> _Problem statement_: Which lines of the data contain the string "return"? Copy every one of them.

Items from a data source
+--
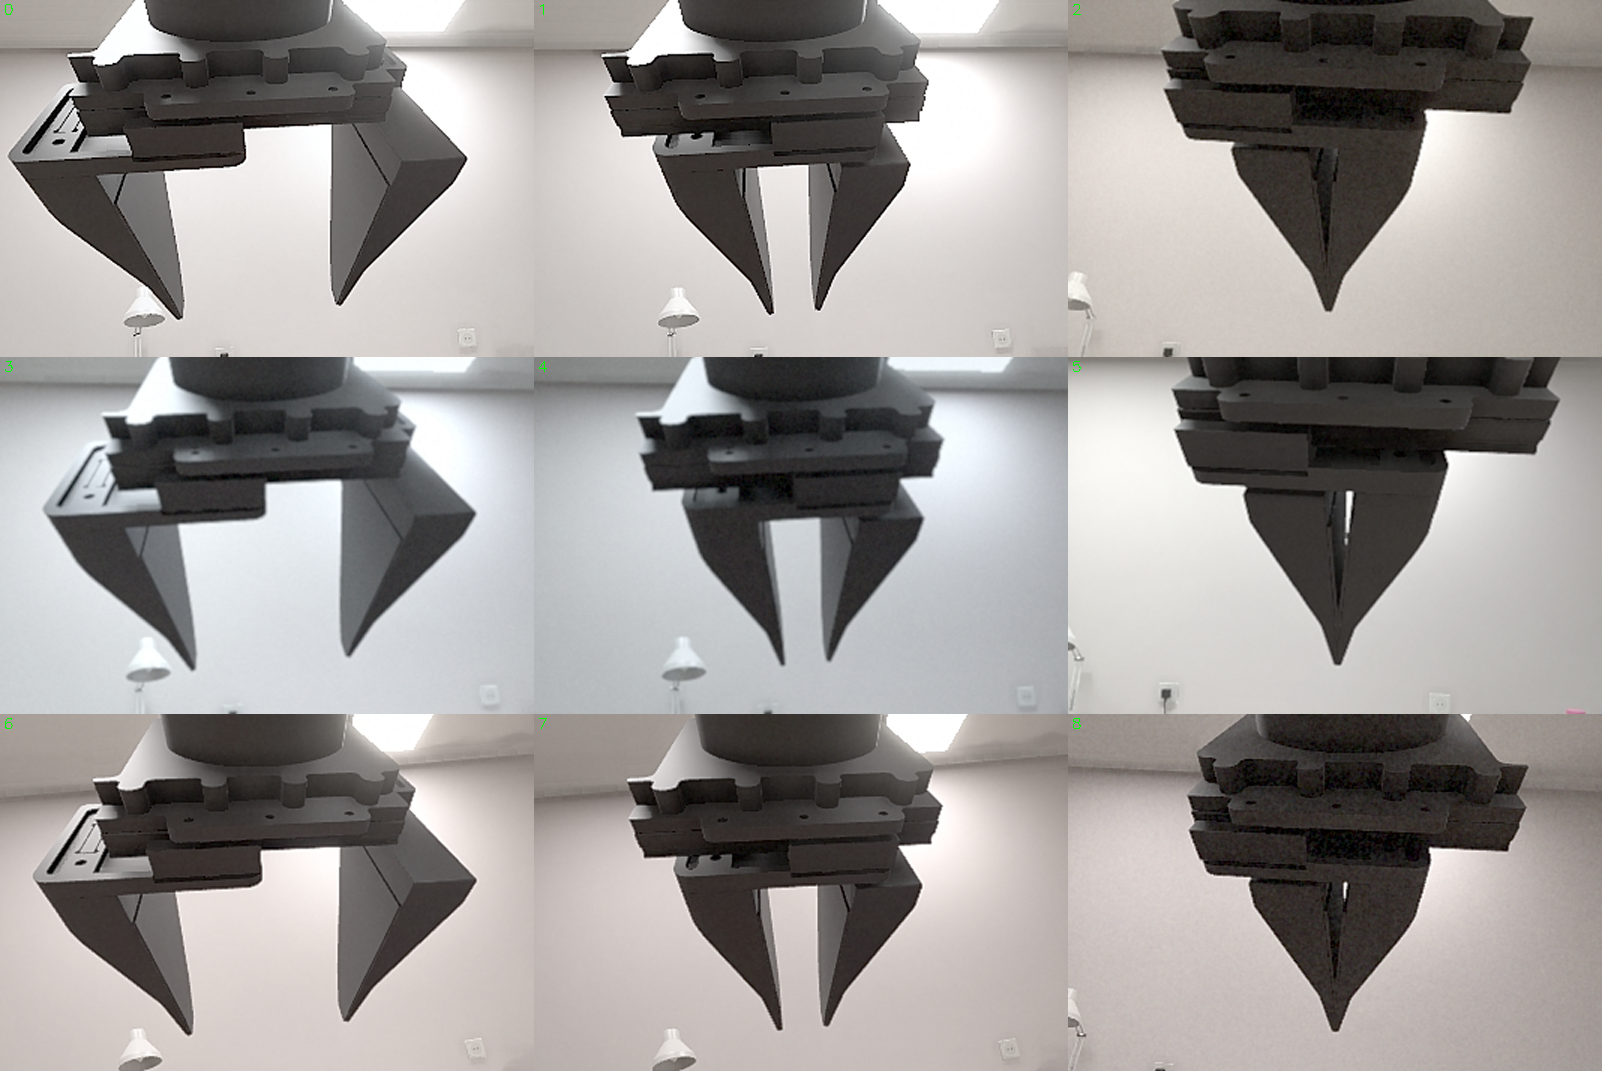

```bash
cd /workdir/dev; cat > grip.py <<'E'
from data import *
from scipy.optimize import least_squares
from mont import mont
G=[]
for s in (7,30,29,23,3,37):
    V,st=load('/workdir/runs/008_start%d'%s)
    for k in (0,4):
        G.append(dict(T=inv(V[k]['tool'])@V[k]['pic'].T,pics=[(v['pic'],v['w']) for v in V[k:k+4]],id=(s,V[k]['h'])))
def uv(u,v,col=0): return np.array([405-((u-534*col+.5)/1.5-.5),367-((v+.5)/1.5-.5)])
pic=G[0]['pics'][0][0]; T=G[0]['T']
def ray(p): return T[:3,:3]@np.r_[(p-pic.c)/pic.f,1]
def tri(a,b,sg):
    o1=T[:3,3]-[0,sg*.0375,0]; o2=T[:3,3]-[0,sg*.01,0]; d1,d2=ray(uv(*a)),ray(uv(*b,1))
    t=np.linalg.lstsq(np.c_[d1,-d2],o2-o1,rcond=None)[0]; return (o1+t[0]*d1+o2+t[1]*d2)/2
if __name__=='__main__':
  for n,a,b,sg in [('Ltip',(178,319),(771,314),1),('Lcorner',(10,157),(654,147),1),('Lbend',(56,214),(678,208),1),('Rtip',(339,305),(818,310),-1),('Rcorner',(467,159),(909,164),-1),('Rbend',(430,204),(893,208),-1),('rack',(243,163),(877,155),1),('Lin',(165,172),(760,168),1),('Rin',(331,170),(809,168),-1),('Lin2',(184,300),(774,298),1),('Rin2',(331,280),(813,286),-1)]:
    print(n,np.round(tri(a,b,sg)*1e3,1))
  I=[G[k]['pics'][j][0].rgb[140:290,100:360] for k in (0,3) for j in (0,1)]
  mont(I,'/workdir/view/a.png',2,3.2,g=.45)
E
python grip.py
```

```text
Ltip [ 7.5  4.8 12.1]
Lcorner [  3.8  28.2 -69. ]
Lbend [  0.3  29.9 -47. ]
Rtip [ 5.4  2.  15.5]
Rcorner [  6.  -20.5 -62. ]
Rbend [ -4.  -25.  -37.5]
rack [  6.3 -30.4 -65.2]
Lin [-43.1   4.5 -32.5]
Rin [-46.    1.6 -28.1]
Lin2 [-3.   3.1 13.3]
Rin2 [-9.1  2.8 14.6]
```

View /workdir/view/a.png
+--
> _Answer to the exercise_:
def uv(u,v,col=0): return np.array([405-((u-534*col+.5)/1.5-.5),367-((v+.5)/1.5-.5)])
def ray(p): return T[:3,:3]@np.r_[(p-pic.c)/pic.f,1]
    t=np.linalg.lstsq(np.c_[d1,-d2],o2-o1,rcond=None)[0]; return (o1+t[0]*d1+o2+t[1]*d2)/2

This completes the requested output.